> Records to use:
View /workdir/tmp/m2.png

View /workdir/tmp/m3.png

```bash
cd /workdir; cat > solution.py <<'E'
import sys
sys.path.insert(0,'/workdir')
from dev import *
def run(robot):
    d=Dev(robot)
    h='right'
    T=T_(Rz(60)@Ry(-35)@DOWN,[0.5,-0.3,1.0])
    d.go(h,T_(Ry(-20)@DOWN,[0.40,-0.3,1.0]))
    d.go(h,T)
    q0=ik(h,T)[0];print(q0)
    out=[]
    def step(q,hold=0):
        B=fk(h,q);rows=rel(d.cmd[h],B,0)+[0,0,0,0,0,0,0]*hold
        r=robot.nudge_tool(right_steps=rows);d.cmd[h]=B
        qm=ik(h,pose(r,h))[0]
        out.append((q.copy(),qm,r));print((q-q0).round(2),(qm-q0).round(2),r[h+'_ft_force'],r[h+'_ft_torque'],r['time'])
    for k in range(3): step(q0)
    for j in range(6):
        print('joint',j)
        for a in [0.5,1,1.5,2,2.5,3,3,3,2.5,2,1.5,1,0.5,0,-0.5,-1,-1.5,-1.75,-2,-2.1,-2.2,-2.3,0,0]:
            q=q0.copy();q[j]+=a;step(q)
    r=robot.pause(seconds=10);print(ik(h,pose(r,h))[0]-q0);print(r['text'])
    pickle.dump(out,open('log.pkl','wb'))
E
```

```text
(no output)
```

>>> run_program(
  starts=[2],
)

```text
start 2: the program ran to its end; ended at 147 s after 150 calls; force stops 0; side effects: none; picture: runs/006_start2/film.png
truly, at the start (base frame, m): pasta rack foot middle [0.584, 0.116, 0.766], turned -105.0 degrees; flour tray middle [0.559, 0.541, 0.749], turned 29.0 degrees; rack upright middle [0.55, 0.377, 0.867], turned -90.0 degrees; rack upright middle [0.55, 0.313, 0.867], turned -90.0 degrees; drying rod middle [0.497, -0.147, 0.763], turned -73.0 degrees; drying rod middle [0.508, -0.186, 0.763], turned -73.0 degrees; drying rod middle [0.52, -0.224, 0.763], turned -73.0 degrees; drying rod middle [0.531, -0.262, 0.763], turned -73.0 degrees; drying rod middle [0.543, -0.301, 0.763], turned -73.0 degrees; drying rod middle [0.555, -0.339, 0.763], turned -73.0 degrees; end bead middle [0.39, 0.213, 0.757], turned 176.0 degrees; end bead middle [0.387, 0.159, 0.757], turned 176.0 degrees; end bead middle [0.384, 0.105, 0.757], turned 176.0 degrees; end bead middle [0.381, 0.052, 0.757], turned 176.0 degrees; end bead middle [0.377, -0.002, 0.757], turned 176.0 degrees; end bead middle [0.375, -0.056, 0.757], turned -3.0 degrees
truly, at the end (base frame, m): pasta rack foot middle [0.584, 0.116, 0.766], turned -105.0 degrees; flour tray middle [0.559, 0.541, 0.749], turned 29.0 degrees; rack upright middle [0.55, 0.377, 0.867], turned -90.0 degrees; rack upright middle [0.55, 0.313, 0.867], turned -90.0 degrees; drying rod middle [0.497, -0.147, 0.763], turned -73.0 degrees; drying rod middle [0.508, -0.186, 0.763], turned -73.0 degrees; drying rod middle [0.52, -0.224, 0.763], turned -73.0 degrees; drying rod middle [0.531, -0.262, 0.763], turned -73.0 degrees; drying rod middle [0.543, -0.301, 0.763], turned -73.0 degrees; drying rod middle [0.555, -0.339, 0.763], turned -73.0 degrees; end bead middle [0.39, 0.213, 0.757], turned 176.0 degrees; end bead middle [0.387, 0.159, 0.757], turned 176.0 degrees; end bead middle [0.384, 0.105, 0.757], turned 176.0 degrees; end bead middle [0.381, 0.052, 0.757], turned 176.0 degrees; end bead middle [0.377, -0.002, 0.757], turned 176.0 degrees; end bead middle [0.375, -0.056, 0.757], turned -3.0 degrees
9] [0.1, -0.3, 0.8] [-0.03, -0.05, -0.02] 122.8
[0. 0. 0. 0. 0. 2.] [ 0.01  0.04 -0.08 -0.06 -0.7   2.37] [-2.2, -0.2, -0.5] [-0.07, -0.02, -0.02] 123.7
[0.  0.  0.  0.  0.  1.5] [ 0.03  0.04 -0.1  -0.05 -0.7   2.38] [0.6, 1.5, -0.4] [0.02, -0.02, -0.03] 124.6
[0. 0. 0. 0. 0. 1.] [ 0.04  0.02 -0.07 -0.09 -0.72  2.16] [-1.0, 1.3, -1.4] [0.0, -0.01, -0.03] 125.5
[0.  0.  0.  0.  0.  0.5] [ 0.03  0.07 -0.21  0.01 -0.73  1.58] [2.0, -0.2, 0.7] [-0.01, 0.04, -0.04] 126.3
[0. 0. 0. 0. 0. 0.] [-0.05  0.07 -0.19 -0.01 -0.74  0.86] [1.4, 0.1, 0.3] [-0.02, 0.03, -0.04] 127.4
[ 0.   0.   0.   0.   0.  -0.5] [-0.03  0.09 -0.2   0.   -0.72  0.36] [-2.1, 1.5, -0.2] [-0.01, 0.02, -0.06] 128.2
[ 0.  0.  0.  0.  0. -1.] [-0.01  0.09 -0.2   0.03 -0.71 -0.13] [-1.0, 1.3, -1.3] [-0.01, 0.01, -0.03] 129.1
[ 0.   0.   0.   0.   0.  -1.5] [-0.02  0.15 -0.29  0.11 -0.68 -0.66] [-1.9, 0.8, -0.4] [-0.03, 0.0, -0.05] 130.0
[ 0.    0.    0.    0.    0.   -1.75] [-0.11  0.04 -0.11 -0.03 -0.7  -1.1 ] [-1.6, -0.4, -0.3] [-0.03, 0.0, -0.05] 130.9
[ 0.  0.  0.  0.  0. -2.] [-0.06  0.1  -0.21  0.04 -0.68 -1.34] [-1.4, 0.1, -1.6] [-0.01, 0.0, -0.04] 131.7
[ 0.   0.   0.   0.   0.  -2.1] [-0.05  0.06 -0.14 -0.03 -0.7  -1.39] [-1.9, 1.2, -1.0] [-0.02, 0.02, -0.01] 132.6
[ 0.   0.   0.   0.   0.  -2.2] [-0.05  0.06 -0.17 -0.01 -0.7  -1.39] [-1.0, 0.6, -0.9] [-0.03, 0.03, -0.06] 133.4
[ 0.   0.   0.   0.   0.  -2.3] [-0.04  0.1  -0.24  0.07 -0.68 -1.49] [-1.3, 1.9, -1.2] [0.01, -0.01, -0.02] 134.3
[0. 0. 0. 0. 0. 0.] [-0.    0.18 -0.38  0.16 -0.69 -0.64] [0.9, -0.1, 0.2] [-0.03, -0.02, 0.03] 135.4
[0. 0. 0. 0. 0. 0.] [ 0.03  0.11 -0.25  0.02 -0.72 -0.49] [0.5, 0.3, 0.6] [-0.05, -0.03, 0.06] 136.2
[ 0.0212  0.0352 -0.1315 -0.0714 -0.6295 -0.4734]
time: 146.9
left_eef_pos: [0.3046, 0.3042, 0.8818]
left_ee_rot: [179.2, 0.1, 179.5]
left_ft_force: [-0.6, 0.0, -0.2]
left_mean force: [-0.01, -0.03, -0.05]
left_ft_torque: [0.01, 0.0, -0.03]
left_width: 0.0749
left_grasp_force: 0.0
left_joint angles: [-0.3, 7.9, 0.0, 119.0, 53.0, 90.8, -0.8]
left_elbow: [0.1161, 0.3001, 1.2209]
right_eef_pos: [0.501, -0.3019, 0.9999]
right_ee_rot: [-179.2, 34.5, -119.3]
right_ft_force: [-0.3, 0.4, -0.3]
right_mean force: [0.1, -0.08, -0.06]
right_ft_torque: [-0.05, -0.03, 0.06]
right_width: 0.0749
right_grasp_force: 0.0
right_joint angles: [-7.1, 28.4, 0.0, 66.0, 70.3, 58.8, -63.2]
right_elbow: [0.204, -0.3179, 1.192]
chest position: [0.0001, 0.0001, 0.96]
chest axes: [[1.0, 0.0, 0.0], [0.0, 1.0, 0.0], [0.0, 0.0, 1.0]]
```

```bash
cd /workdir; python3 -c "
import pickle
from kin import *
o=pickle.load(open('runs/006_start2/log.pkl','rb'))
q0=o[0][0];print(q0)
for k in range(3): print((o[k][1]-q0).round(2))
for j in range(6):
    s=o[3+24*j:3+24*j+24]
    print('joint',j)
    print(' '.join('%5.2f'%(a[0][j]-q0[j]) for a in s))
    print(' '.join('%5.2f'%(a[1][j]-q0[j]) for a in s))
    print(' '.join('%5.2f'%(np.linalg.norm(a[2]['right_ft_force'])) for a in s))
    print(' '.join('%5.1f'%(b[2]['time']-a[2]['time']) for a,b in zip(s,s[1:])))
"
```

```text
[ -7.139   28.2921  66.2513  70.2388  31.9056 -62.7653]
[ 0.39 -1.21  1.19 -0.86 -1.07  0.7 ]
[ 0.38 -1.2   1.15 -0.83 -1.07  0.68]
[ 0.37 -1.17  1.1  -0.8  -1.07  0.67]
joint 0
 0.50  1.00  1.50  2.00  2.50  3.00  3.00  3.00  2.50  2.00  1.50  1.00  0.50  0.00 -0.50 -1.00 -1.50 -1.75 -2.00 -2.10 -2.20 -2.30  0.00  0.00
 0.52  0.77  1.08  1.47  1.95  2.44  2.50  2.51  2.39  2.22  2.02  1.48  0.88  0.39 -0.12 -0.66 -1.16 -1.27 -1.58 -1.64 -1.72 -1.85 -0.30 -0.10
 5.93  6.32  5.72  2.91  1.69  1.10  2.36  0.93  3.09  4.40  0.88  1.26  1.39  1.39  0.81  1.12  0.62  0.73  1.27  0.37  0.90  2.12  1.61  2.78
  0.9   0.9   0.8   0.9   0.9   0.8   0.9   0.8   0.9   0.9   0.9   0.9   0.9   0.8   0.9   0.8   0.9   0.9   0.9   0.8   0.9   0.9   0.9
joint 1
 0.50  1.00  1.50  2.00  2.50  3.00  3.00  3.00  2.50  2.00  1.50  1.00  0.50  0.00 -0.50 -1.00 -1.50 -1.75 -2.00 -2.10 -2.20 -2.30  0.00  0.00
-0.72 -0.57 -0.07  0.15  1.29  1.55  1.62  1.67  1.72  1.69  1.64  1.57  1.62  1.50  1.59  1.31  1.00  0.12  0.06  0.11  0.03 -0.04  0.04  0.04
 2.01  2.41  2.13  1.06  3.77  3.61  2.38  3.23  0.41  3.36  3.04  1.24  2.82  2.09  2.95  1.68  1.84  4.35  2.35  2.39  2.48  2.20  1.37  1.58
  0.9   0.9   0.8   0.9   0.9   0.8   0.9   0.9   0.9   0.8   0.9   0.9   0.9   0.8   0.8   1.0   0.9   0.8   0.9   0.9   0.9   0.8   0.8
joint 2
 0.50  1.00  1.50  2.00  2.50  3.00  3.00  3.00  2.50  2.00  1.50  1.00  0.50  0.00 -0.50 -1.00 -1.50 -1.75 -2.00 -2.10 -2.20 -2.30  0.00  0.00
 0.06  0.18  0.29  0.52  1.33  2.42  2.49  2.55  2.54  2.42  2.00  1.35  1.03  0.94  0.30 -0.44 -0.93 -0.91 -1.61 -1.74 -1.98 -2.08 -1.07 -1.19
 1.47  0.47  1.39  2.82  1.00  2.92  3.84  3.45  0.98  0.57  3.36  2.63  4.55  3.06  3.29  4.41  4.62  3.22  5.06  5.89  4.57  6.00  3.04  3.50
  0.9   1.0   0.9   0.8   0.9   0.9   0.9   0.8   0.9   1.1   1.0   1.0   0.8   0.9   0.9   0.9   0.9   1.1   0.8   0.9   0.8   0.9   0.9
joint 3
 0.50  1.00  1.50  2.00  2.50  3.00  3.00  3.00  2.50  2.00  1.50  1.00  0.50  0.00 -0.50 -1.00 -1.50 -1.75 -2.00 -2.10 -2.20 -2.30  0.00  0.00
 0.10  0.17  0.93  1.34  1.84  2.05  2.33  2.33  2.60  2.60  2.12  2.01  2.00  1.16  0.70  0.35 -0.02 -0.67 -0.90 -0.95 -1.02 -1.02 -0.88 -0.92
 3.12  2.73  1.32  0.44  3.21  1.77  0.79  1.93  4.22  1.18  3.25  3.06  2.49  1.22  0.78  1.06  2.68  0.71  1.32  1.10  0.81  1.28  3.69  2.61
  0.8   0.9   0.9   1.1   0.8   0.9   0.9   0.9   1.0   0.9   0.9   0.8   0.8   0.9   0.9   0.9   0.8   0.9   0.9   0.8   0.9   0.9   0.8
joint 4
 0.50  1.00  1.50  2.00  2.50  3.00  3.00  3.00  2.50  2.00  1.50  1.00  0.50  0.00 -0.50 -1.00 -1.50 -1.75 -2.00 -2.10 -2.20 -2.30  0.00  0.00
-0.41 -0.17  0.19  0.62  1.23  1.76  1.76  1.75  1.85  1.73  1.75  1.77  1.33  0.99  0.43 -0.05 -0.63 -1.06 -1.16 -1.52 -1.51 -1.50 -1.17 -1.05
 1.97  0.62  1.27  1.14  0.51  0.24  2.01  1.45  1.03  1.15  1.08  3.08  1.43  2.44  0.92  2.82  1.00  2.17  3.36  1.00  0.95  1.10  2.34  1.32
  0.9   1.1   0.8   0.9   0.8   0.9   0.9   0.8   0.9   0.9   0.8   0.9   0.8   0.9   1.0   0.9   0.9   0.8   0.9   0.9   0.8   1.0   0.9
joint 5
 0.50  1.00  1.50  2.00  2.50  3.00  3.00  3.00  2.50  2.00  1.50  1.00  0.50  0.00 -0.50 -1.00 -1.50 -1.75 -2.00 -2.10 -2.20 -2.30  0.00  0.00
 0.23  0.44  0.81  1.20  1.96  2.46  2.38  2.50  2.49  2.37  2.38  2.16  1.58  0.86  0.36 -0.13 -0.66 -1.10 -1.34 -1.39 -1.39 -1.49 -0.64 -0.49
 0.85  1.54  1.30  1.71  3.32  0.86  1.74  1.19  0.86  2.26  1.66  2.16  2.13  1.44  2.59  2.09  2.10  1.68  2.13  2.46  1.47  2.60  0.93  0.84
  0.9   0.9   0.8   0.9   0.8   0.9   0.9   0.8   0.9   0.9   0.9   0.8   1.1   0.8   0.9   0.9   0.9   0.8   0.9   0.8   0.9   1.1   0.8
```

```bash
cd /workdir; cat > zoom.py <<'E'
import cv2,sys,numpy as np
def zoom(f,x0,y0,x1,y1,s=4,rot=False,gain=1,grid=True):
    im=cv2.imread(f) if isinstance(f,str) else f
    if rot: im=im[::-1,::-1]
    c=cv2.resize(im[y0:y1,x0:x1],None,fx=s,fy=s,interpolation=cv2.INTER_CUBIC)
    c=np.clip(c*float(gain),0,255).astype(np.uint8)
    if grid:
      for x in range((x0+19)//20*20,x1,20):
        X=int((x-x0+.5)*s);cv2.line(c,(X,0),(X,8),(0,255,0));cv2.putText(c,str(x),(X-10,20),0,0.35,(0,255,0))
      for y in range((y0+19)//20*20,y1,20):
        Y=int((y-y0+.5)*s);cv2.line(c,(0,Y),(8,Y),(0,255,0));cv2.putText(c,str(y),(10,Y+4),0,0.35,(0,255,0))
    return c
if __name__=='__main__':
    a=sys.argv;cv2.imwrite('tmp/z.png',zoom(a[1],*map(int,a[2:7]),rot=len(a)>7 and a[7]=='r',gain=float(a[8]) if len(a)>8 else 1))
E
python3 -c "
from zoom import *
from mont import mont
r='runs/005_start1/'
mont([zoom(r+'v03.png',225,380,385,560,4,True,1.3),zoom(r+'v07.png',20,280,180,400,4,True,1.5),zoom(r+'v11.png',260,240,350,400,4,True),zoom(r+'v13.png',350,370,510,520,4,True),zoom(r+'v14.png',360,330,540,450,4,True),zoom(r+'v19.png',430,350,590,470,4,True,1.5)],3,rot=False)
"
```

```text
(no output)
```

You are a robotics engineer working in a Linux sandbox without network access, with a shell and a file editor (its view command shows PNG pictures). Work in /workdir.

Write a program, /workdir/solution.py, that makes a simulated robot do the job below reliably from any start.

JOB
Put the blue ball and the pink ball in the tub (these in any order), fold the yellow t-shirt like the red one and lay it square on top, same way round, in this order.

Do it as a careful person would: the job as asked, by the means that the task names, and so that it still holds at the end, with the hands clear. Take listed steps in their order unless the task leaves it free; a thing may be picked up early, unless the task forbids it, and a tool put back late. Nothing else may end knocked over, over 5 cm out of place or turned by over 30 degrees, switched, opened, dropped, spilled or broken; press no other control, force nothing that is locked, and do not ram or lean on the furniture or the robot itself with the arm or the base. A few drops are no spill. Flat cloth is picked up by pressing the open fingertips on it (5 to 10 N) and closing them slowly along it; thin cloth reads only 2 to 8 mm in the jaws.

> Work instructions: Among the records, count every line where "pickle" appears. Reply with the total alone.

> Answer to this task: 3